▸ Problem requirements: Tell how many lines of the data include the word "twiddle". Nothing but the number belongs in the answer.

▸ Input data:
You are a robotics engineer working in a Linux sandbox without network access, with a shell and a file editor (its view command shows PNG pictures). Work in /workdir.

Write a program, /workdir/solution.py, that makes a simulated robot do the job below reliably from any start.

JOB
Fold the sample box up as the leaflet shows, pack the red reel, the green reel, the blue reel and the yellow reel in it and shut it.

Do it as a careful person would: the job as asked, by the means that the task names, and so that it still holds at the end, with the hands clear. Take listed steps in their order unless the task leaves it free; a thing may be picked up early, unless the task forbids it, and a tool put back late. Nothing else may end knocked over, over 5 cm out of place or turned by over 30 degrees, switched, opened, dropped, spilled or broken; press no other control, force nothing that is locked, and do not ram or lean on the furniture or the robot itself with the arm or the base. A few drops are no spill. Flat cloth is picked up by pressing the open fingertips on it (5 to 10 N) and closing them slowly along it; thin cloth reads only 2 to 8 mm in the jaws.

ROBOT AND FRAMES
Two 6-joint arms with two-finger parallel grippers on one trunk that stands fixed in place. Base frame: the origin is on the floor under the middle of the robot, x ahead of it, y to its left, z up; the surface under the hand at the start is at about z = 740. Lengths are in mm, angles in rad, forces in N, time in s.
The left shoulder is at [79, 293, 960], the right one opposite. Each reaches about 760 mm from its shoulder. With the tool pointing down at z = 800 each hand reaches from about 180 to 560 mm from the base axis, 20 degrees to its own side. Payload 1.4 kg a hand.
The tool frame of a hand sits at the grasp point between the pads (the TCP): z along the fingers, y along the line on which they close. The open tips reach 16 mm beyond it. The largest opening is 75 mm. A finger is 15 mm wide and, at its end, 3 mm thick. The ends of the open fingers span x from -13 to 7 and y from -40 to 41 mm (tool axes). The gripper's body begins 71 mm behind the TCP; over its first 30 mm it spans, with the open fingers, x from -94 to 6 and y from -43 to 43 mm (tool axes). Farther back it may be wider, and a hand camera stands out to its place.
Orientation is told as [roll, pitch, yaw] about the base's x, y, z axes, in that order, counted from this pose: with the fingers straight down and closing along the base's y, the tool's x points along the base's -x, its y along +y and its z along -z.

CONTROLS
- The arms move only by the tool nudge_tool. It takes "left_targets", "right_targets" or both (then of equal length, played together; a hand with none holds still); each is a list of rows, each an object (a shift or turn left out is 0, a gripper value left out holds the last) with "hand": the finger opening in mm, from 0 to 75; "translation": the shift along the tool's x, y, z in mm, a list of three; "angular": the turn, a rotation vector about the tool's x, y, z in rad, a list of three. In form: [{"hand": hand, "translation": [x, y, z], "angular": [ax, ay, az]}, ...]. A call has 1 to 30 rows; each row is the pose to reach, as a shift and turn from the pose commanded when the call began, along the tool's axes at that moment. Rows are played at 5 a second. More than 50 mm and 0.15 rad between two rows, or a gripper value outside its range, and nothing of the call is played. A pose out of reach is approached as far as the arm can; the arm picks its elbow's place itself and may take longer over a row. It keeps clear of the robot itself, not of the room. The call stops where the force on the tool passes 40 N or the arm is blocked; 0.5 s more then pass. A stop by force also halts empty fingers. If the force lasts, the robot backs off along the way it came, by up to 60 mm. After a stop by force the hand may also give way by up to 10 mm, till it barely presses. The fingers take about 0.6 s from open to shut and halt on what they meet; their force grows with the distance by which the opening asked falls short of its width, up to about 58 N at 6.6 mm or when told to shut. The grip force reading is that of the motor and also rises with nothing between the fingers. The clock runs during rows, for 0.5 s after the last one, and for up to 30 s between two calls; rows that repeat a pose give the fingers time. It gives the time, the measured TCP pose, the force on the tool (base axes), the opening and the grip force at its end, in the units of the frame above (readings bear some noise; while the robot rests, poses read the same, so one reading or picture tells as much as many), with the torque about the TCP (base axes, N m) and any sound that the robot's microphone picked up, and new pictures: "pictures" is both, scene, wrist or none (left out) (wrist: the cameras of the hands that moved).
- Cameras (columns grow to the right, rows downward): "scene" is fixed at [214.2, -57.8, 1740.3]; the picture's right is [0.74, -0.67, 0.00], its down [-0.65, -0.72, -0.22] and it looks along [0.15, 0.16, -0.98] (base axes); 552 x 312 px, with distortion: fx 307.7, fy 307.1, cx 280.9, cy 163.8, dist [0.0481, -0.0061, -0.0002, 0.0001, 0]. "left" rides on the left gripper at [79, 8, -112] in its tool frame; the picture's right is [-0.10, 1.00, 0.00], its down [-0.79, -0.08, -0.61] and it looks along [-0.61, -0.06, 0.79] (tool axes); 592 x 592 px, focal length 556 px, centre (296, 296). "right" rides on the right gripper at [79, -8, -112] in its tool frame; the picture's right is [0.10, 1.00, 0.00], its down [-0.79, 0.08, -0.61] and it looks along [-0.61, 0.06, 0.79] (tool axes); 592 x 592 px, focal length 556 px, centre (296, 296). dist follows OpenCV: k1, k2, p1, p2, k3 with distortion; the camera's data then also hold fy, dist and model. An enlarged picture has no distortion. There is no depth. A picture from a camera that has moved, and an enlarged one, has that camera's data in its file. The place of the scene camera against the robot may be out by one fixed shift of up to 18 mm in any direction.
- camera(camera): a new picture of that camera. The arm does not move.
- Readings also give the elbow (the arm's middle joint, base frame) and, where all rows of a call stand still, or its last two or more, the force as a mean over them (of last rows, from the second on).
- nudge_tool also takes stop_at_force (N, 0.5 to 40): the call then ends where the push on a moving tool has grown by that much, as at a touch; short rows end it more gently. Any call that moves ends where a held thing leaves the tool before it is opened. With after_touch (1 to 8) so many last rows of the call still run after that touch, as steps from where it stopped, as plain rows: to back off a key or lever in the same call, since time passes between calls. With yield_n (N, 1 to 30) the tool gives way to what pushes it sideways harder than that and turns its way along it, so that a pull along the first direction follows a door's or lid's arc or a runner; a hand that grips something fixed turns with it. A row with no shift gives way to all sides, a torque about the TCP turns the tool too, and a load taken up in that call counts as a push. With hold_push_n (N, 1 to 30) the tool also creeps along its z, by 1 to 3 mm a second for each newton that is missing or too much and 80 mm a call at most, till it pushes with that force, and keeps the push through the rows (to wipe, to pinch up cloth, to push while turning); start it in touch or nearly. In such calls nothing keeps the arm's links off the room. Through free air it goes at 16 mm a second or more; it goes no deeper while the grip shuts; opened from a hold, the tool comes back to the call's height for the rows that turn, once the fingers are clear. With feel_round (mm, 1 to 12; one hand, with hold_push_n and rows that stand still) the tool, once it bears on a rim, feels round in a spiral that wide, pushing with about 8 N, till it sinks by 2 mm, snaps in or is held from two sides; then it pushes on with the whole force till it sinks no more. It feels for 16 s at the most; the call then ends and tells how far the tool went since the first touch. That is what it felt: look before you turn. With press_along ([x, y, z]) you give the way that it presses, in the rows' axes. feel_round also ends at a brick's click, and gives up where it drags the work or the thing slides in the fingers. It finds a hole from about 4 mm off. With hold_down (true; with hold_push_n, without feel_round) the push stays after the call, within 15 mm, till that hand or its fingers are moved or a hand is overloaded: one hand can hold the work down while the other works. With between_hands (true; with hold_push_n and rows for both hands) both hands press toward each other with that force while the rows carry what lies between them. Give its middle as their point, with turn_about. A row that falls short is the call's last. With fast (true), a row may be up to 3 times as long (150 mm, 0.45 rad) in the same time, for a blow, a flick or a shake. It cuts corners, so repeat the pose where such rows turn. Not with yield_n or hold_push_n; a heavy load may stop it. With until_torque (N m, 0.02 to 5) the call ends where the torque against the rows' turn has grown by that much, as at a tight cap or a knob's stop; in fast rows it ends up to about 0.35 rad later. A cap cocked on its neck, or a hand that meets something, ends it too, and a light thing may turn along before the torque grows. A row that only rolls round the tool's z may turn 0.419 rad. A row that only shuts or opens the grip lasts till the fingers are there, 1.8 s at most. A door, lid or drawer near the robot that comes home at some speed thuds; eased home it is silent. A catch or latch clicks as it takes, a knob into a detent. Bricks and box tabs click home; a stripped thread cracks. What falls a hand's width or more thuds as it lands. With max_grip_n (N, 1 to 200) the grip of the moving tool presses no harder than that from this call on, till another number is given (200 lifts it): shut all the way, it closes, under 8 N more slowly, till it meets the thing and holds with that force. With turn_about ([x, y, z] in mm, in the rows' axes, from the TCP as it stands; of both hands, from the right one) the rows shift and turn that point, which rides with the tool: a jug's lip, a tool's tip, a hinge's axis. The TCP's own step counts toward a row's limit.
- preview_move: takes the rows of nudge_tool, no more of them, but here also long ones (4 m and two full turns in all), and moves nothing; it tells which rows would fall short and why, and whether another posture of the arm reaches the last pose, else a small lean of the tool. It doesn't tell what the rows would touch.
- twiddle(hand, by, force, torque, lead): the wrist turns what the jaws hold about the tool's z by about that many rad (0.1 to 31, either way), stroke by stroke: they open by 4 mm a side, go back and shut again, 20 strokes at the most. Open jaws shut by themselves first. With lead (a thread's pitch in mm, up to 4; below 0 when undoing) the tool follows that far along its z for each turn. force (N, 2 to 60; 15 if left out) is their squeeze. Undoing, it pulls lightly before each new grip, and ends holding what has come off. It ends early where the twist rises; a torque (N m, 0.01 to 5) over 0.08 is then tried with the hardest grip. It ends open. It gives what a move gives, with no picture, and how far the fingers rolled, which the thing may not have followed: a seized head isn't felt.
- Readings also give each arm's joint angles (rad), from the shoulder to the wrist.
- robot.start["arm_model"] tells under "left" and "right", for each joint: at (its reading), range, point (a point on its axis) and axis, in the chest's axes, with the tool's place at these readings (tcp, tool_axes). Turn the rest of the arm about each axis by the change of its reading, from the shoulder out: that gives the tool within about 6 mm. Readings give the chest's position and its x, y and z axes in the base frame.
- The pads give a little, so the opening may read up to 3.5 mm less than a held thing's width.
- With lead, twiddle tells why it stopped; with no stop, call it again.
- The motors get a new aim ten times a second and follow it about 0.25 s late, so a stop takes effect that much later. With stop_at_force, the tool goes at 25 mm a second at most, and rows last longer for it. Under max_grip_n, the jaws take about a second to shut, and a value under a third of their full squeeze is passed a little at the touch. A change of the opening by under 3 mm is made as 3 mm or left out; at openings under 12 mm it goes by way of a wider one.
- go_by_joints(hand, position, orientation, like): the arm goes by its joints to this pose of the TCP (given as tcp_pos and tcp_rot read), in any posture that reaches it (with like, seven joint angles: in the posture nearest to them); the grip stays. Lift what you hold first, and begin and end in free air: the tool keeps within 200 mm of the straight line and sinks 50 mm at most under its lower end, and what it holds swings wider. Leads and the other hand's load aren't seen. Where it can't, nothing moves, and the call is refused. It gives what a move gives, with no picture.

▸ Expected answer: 2